Scottish Short Stories

Anne Enright sees the short story as either a natural form, ‘close to conversation, or an art like poetry, requiring great skill and restraint’.

‘But some poems’, she continues, ‘are huge and some short stories are restless, just about contained. Some stories push at their own edges, trying to escape themselves.’1 Later she admits the collection she’s reviewing fits into a tradition that moves through contemporaries and ‘back to the epic tales of old Ireland, a mode that shifted from the heroic into the mock-heroic in the work of Joyce and Flann O’Brien.’

These suggestions indicate the ways stories are almost always more than the sum of their parts and can carry a collective consciousness that informs us about ourselves. In many ways, they help structure the way we see ourselves and support our national identity.

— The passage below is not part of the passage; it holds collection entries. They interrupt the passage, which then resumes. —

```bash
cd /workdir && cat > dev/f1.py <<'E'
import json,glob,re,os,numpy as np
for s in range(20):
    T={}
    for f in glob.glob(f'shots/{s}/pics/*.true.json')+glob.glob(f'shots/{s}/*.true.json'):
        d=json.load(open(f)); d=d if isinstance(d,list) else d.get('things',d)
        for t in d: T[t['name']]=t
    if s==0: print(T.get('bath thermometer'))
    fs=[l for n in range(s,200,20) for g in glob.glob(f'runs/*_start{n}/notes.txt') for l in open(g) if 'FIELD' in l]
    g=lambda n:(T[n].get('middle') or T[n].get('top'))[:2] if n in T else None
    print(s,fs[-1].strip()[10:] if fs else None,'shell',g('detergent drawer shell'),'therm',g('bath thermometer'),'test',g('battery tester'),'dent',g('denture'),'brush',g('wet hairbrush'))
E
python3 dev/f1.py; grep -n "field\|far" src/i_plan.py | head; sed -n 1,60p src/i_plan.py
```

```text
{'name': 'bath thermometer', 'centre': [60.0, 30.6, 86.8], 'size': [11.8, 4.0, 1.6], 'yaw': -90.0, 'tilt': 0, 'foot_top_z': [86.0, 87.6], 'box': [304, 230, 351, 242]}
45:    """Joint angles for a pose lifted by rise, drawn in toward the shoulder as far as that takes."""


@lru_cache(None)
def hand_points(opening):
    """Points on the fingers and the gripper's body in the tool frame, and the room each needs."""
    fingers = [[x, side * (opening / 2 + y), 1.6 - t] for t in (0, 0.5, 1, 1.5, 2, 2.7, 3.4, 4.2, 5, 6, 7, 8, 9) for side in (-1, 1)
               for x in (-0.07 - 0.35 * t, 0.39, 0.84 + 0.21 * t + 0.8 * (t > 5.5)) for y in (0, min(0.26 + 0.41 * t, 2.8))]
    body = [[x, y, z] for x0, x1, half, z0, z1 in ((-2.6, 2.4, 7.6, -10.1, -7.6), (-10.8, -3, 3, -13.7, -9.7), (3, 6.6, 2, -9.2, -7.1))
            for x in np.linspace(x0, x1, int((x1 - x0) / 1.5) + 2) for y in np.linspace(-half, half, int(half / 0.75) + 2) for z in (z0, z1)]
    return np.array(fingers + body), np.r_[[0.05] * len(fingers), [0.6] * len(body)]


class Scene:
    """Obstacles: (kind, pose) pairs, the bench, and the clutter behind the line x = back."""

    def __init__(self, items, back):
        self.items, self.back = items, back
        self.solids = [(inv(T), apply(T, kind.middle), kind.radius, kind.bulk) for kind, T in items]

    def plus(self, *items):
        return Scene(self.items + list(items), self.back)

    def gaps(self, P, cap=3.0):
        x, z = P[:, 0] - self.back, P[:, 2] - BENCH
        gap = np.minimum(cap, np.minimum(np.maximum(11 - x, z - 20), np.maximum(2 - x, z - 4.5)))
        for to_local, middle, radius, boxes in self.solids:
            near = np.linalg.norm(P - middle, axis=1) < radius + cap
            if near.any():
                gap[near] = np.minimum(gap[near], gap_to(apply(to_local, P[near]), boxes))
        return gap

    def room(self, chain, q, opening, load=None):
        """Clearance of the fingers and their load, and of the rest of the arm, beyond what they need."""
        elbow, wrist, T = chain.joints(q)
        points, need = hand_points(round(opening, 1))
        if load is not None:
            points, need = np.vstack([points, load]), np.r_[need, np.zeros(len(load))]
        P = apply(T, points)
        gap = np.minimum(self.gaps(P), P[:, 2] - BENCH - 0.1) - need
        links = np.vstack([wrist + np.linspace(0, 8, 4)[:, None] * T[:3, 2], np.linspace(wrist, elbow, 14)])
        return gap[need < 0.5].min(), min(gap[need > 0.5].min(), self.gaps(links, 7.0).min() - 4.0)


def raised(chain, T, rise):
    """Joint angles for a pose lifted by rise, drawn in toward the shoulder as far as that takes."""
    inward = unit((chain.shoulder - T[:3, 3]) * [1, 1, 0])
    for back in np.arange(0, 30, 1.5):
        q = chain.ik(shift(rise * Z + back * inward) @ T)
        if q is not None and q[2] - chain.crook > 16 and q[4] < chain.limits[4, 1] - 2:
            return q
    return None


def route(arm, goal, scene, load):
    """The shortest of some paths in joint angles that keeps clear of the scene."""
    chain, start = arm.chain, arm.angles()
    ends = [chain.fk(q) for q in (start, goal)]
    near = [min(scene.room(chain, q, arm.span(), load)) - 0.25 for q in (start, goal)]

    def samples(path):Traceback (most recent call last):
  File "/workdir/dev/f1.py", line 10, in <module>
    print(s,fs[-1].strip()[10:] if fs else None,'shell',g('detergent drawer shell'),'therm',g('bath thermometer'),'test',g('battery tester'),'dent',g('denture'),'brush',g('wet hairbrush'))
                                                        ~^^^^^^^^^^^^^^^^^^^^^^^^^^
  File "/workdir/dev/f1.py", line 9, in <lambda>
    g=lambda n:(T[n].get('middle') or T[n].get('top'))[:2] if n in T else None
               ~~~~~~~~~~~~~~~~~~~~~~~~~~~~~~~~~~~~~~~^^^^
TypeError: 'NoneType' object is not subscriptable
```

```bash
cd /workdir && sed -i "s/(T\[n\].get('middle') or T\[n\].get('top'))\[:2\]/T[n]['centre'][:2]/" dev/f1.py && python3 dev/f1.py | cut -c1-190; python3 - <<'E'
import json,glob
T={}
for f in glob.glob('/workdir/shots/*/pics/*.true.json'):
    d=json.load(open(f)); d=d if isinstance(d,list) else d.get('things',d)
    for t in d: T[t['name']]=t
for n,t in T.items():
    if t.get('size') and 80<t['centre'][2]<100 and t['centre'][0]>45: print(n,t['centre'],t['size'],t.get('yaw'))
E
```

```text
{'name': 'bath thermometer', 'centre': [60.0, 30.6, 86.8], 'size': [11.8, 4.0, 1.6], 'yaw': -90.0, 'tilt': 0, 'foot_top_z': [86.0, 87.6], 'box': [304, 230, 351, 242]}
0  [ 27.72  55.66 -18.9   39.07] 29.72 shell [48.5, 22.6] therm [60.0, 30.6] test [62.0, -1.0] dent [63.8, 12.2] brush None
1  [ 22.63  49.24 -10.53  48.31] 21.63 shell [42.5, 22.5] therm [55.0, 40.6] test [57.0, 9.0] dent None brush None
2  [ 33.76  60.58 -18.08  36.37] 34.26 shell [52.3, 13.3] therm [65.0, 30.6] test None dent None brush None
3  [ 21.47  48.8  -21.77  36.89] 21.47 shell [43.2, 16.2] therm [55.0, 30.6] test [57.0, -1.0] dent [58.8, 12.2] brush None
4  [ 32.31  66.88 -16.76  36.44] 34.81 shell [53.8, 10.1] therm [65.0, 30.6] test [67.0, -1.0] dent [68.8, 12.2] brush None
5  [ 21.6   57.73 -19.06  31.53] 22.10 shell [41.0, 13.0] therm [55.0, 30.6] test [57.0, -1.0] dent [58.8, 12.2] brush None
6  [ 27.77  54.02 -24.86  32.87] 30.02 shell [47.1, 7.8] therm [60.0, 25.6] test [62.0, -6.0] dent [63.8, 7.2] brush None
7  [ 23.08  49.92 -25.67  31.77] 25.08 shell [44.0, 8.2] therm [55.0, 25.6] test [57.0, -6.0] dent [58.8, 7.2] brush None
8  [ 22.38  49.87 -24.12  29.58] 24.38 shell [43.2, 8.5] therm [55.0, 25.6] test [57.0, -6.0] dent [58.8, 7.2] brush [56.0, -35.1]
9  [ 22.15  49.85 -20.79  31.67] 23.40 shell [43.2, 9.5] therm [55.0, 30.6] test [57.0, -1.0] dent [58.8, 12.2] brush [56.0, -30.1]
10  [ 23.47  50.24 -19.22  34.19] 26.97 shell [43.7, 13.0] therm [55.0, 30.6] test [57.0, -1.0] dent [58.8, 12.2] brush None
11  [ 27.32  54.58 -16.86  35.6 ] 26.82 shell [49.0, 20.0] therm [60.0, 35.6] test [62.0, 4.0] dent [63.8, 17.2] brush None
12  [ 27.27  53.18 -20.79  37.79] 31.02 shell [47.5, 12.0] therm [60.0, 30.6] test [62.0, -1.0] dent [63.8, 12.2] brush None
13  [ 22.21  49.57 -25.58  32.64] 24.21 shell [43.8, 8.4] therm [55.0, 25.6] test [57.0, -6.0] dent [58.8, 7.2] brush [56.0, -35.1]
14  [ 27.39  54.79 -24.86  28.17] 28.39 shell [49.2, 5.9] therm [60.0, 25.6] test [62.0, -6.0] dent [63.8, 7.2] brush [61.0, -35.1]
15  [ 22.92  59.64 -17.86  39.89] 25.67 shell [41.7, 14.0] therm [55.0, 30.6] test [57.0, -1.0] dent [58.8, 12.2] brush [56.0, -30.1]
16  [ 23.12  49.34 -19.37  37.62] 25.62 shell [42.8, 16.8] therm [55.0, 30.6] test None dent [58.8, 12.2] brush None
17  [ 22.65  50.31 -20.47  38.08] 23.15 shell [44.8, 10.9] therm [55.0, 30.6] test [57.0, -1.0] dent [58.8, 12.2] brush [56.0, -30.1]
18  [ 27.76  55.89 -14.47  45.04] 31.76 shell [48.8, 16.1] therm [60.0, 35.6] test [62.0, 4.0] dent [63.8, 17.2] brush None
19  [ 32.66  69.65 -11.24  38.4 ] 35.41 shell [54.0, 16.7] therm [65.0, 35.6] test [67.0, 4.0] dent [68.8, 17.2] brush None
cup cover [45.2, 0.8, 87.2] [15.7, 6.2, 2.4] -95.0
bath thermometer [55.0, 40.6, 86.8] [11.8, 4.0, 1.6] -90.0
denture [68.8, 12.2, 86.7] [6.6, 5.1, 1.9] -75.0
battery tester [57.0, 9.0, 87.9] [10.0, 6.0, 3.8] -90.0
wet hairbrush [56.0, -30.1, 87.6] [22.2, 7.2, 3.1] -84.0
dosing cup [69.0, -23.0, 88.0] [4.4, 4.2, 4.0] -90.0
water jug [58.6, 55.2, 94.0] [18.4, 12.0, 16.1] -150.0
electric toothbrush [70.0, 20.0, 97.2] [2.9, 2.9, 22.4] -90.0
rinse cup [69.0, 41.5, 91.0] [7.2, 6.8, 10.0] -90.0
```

Scottish short stories come from a tradition where stories were told to entertain and inform. They carried fear, risk, menace and warnings; they established boundaries and ensured continuity, especially informing young women on the dangers of men and young men on the dangers of women. And even though they could be dour and a wee bit thrawn, they were used to enhance what were seen as traditional Scottish values of acceptance and neighbourliness, and while danger was usually on the other side of the hill, they carried life in all its variances with our twin identities of voice and place. 

It’s worth remembering that these social priorities arose in the predominately rural society that existed in Scotland for millennia before cities arrived, and in many cases these priorities prevailed in cities through the nineteenth and twentieth centuries. 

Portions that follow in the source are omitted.